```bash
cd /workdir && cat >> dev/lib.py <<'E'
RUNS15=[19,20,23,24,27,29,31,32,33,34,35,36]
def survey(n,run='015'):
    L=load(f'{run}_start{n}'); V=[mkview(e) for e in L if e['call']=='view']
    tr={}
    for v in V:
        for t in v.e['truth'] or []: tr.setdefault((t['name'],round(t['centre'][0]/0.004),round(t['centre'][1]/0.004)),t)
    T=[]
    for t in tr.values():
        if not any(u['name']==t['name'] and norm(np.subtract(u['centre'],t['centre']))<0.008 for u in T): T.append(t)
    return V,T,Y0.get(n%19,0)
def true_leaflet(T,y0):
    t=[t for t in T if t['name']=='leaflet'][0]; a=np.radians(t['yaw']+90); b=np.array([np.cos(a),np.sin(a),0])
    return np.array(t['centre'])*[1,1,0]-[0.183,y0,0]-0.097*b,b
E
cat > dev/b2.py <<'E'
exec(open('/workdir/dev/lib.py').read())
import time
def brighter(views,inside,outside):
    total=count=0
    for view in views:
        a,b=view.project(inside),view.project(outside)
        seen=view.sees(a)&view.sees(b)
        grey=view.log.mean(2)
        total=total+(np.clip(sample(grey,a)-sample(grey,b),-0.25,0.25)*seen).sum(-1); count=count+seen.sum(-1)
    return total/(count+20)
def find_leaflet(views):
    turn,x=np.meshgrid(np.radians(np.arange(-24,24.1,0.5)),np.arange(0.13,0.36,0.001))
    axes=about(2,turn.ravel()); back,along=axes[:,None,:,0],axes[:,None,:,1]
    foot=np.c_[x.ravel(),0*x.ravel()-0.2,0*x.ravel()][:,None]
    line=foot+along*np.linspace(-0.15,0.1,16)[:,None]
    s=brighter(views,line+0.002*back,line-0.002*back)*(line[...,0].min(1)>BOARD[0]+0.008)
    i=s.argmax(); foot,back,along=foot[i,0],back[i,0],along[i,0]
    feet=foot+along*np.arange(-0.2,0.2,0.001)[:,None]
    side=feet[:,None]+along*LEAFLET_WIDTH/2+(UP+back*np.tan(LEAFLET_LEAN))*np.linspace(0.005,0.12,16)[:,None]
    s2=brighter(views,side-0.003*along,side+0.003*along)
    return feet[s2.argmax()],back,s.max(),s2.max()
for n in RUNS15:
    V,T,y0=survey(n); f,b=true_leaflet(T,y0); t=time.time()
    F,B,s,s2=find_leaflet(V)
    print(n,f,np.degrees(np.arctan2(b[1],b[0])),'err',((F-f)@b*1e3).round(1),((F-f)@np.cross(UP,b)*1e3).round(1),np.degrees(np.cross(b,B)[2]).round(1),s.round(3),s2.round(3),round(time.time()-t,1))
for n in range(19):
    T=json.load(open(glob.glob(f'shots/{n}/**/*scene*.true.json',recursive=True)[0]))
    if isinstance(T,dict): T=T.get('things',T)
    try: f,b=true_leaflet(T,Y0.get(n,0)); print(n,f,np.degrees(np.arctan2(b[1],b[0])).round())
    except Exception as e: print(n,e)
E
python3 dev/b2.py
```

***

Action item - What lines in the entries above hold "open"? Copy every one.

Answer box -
exec(open('/workdir/dev/lib.py').read())
    T=json.load(open(glob.glob(f'shots/{n}/**/*scene*.true.json',recursive=True)[0]))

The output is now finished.